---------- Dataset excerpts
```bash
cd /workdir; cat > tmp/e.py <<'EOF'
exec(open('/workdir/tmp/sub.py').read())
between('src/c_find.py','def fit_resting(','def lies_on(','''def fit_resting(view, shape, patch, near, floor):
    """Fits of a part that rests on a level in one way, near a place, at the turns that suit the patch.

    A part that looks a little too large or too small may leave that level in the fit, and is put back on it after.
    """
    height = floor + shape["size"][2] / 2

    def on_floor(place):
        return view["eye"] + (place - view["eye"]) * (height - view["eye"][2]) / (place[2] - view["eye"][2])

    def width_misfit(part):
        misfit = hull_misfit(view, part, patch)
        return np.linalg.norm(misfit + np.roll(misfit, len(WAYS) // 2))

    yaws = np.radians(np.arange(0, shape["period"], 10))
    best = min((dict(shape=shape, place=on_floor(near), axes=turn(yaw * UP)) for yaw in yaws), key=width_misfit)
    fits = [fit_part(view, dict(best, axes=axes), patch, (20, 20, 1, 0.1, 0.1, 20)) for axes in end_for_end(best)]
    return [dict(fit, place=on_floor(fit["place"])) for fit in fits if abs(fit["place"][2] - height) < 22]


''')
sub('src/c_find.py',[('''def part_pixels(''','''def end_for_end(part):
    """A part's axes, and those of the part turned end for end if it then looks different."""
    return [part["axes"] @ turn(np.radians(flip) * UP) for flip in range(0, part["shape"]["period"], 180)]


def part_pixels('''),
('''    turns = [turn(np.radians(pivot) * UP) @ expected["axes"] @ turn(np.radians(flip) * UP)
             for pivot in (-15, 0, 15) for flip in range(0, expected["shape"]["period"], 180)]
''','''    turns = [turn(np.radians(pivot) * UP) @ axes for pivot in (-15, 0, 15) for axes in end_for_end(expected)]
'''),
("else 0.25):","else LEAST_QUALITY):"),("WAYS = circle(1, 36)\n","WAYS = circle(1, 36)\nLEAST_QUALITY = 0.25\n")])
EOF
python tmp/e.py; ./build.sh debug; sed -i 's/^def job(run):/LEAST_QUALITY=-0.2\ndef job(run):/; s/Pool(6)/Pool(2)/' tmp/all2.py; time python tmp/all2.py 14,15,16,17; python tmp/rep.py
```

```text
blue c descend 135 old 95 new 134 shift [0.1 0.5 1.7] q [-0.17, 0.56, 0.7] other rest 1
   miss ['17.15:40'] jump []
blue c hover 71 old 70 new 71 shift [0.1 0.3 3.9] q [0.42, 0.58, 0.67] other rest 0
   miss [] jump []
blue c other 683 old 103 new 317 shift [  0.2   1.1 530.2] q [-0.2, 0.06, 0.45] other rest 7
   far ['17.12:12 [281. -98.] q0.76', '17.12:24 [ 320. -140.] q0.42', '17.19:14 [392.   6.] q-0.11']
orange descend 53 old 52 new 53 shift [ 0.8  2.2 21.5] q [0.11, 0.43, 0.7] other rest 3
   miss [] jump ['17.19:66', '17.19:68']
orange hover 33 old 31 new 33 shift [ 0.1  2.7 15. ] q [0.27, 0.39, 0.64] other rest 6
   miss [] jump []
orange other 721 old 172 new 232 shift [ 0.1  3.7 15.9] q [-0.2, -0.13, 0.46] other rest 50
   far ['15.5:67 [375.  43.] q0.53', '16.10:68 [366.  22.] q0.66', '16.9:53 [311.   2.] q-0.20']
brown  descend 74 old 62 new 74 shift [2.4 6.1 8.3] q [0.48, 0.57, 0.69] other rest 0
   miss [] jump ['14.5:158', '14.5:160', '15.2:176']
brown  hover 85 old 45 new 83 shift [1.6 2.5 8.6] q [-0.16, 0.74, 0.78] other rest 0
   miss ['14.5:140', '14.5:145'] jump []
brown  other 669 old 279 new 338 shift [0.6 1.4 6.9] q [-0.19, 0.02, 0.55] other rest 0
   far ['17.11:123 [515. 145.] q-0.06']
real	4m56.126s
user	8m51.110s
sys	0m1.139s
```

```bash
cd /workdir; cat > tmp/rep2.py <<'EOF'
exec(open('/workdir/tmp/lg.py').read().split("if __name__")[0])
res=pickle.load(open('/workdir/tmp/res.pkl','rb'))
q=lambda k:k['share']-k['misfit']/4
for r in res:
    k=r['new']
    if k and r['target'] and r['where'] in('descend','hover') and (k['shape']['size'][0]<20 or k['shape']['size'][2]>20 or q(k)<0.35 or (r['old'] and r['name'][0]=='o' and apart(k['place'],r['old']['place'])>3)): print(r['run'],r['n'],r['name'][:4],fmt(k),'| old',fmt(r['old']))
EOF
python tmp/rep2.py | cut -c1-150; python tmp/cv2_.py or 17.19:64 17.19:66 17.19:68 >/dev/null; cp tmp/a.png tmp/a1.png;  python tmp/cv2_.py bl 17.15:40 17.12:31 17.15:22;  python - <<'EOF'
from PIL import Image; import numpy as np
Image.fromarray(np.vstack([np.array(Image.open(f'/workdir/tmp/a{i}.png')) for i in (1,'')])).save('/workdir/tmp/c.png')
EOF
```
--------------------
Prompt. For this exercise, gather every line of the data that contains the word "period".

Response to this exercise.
    yaws = np.radians(np.arange(0, shape["period"], 10))
    return [part["axes"] @ turn(np.radians(flip) * UP) for flip in range(0, part["shape"]["period"], 180)]
             for pivot in (-15, 0, 15) for flip in range(0, expected["shape"]["period"], 180)]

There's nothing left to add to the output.